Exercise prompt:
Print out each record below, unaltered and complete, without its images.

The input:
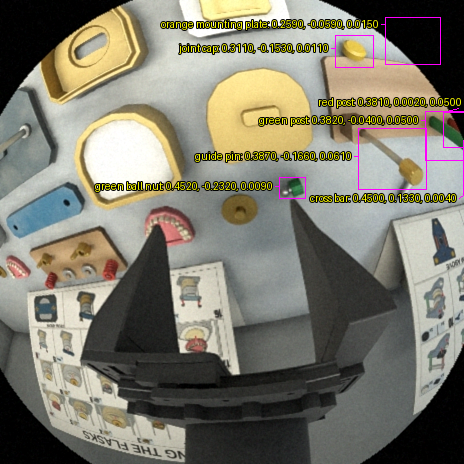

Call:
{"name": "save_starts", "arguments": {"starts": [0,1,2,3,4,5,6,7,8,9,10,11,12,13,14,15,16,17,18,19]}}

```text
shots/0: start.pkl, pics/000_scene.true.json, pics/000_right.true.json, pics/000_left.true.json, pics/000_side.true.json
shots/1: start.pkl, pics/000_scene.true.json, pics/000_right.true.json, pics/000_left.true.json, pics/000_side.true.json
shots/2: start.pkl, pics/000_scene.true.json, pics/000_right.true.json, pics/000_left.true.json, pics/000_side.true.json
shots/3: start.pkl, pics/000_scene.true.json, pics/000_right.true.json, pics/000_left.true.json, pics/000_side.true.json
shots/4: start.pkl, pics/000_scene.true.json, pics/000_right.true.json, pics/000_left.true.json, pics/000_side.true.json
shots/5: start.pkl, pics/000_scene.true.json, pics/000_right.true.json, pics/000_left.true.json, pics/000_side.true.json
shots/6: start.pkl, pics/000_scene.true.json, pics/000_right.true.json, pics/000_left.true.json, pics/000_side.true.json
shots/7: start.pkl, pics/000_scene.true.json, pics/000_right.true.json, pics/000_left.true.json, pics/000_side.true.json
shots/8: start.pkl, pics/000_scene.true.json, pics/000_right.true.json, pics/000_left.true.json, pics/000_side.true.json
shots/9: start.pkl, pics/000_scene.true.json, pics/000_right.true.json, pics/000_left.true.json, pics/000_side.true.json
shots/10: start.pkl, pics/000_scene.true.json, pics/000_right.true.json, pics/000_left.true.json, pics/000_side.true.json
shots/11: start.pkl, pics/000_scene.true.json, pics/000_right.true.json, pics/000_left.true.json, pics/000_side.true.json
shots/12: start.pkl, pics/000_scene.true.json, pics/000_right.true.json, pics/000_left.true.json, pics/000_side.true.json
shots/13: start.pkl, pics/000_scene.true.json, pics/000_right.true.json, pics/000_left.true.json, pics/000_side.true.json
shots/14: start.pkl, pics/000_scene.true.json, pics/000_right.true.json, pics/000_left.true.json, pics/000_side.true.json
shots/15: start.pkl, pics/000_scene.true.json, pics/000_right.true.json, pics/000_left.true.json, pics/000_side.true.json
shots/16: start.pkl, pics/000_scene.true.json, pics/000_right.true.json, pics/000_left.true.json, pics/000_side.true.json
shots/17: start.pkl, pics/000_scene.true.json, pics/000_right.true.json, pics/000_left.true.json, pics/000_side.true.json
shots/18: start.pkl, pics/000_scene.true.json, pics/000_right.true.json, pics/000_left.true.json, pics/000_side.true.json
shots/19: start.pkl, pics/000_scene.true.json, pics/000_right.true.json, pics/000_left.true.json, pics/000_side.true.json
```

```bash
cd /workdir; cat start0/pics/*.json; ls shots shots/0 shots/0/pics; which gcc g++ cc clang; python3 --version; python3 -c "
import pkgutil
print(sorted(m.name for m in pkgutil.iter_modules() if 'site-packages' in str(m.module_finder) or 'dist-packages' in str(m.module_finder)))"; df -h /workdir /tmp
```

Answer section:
Call:
{"name": "save_starts", "arguments": {"starts": [0,1,2,3,4,5,6,7,8,9,10,11,12,13,14,15,16,17,18,19]}}

```text
shots/0: start.pkl, pics/000_scene.true.json, pics/000_right.true.json, pics/000_left.true.json, pics/000_side.true.json
shots/1: start.pkl, pics/000_scene.true.json, pics/000_right.true.json, pics/000_left.true.json, pics/000_side.true.json
shots/2: start.pkl, pics/000_scene.true.json, pics/000_right.true.json, pics/000_left.true.json, pics/000_side.true.json
shots/3: start.pkl, pics/000_scene.true.json, pics/000_right.true.json, pics/000_left.true.json, pics/000_side.true.json
shots/4: start.pkl, pics/000_scene.true.json, pics/000_right.true.json, pics/000_left.true.json, pics/000_side.true.json
shots/5: start.pkl, pics/000_scene.true.json, pics/000_right.true.json, pics/000_left.true.json, pics/000_side.true.json
shots/6: start.pkl, pics/000_scene.true.json, pics/000_right.true.json, pics/000_left.true.json, pics/000_side.true.json
shots/7: start.pkl, pics/000_scene.true.json, pics/000_right.true.json, pics/000_left.true.json, pics/000_side.true.json
shots/8: start.pkl, pics/000_scene.true.json, pics/000_right.true.json, pics/000_left.true.json, pics/000_side.true.json
shots/9: start.pkl, pics/000_scene.true.json, pics/000_right.true.json, pics/000_left.true.json, pics/000_side.true.json
shots/10: start.pkl, pics/000_scene.true.json, pics/000_right.true.json, pics/000_left.true.json, pics/000_side.true.json
shots/11: start.pkl, pics/000_scene.true.json, pics/000_right.true.json, pics/000_left.true.json, pics/000_side.true.json
shots/12: start.pkl, pics/000_scene.true.json, pics/000_right.true.json, pics/000_left.true.json, pics/000_side.true.json
shots/13: start.pkl, pics/000_scene.true.json, pics/000_right.true.json, pics/000_left.true.json, pics/000_side.true.json
shots/14: start.pkl, pics/000_scene.true.json, pics/000_right.true.json, pics/000_left.true.json, pics/000_side.true.json
shots/15: start.pkl, pics/000_scene.true.json, pics/000_right.true.json, pics/000_left.true.json, pics/000_side.true.json
shots/16: start.pkl, pics/000_scene.true.json, pics/000_right.true.json, pics/000_left.true.json, pics/000_side.true.json
shots/17: start.pkl, pics/000_scene.true.json, pics/000_right.true.json, pics/000_left.true.json, pics/000_side.true.json
shots/18: start.pkl, pics/000_scene.true.json, pics/000_right.true.json, pics/000_left.true.json, pics/000_side.true.json
shots/19: start.pkl, pics/000_scene.true.json, pics/000_right.true.json, pics/000_left.true.json, pics/000_side.true.json
```

```bash
cd /workdir; cat start0/pics/*.json; ls shots shots/0 shots/0/pics; which gcc g++ cc clang; python3 --version; python3 -c "
import pkgutil
print(sorted(m.name for m in pkgutil.iter_modules() if 'site-packages' in str(m.module_finder) or 'dist-packages' in str(m.module_finder)))"; df -h /workdir /tmp
```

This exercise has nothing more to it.